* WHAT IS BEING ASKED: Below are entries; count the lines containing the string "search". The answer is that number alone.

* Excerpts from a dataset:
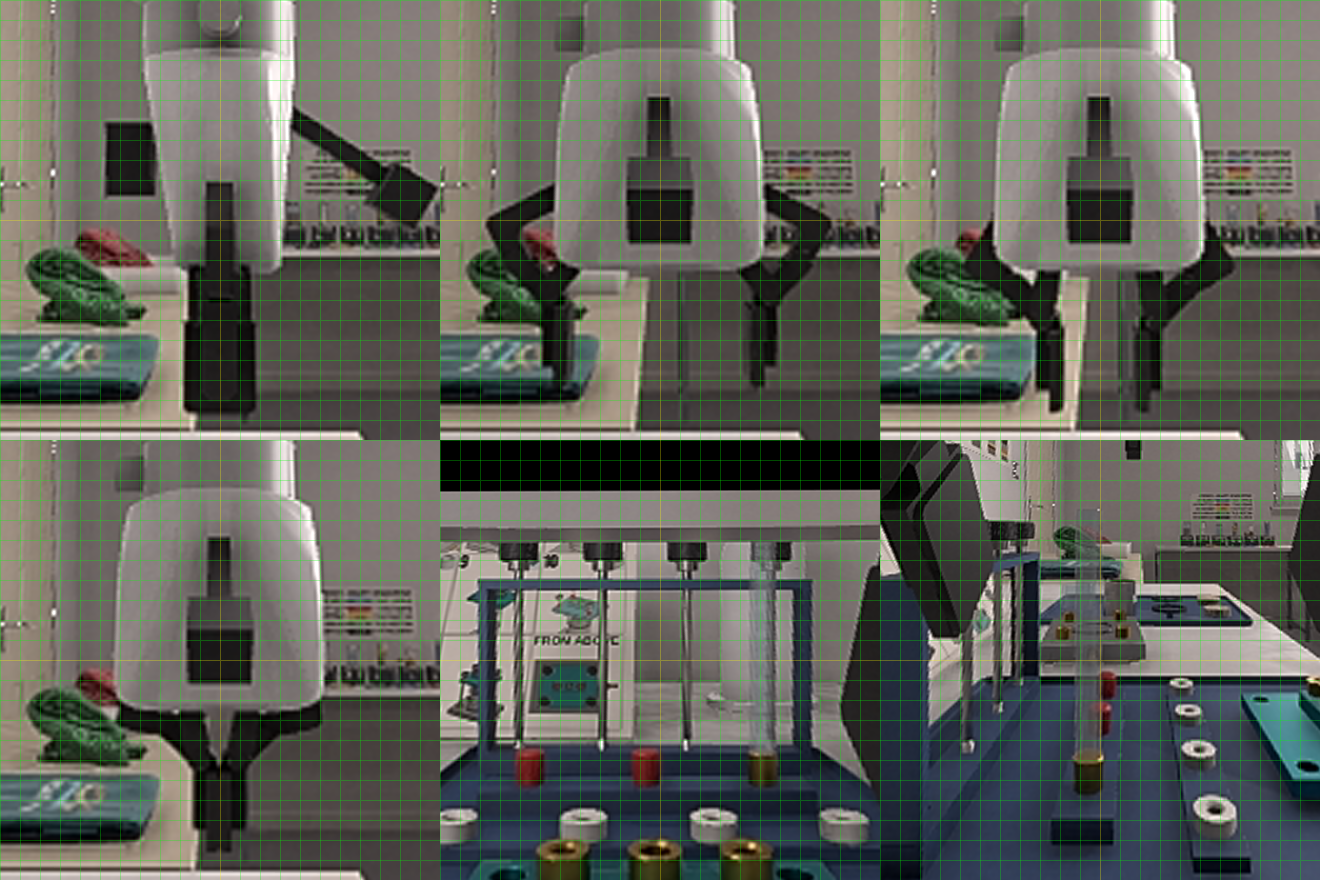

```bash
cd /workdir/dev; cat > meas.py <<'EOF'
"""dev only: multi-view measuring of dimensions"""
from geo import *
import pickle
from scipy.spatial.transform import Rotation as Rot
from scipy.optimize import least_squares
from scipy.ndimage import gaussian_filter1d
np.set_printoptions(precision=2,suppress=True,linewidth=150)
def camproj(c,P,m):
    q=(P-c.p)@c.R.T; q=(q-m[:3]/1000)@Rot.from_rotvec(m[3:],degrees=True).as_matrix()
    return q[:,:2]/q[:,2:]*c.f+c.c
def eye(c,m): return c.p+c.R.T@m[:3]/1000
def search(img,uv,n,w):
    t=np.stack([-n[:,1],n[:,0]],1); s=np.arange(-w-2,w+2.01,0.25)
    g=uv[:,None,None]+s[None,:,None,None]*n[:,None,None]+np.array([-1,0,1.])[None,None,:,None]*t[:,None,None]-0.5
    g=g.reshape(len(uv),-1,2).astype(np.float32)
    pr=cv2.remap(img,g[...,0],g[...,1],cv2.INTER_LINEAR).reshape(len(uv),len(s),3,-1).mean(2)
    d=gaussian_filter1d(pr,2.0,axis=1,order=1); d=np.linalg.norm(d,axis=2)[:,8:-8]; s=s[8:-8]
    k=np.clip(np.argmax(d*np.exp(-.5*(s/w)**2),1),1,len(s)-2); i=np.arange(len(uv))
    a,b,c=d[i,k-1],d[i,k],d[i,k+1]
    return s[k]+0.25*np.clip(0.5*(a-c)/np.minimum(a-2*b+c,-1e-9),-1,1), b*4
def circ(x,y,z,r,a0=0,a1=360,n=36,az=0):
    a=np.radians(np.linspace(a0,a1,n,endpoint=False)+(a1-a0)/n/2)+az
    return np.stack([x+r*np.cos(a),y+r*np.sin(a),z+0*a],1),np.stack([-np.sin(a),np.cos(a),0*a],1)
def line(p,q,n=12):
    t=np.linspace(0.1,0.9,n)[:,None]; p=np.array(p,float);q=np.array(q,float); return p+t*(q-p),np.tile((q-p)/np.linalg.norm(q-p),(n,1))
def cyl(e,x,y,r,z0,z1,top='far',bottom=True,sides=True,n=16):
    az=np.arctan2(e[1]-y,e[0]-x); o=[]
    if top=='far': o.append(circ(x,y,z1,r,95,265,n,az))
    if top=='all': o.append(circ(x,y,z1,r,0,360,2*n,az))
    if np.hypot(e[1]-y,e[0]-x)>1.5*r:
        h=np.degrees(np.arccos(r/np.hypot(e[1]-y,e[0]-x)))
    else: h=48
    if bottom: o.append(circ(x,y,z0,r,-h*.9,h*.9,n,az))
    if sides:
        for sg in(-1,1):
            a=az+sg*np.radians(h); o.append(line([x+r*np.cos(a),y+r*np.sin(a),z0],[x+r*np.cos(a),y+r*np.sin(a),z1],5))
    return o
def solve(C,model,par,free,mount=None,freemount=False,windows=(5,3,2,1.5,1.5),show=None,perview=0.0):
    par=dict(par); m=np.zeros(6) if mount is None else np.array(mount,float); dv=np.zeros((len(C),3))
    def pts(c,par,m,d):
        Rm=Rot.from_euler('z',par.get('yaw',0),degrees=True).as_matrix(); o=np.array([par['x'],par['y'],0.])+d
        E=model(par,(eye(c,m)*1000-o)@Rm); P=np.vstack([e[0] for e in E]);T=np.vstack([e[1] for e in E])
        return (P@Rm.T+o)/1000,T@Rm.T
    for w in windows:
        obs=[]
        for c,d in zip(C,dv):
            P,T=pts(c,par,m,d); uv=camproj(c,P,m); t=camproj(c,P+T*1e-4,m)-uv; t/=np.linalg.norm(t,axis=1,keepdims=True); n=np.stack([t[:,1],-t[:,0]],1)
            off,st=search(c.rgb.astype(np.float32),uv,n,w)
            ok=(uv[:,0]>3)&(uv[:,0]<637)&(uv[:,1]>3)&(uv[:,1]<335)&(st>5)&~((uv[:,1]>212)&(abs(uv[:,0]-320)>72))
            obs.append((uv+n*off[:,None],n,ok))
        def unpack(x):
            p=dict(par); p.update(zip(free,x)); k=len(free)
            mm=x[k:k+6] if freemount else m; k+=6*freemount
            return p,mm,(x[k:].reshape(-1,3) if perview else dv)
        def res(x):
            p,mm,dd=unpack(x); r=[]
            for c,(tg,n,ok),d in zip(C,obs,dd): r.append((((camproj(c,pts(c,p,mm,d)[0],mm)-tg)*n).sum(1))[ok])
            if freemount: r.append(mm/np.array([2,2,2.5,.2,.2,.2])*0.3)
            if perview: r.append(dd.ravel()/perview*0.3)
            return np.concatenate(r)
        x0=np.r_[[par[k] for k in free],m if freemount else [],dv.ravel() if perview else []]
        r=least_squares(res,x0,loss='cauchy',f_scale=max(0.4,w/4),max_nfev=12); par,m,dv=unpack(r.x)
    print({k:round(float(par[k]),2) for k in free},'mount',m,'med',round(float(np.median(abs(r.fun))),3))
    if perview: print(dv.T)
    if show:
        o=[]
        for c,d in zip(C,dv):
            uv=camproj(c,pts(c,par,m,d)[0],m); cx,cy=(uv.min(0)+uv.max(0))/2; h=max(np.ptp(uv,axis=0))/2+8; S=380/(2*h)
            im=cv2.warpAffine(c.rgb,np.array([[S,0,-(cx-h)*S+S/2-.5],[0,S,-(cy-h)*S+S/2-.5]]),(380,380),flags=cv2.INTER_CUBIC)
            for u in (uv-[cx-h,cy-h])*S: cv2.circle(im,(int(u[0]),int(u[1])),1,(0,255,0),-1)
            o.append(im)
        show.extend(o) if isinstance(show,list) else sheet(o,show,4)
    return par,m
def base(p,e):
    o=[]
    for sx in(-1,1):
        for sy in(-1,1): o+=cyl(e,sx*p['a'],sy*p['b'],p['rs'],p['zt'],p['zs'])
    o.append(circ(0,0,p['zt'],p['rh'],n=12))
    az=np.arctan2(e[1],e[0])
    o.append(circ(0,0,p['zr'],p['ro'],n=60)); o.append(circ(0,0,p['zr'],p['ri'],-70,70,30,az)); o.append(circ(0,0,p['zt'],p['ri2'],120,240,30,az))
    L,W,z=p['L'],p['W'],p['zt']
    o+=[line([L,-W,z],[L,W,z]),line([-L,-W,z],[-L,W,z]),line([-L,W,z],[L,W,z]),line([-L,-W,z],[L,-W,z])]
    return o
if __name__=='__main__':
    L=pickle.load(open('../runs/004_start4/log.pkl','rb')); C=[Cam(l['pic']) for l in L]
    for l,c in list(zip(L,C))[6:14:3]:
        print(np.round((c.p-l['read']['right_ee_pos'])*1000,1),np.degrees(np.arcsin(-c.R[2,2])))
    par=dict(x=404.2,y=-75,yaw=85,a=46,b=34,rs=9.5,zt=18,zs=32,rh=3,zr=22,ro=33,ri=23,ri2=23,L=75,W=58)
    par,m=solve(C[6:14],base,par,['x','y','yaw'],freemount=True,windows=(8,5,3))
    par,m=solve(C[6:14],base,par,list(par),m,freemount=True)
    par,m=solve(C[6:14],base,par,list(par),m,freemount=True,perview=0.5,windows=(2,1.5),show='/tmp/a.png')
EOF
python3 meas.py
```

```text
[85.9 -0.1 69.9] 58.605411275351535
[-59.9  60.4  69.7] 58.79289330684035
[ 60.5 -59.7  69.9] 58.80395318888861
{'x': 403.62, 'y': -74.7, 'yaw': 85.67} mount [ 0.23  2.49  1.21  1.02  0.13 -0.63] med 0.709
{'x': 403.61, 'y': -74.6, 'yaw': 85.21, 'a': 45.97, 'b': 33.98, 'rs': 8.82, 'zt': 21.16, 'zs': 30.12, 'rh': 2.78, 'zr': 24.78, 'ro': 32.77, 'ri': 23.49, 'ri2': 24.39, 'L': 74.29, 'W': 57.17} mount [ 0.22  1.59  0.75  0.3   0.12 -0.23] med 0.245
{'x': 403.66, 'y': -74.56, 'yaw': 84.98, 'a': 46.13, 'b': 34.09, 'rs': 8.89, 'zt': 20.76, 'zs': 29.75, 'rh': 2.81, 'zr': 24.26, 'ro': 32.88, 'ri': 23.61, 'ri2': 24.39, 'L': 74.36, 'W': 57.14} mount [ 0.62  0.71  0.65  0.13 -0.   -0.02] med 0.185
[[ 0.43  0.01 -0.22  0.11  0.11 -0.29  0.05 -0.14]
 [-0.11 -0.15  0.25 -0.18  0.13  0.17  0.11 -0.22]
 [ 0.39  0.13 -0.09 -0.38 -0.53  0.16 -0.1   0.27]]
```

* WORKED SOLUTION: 2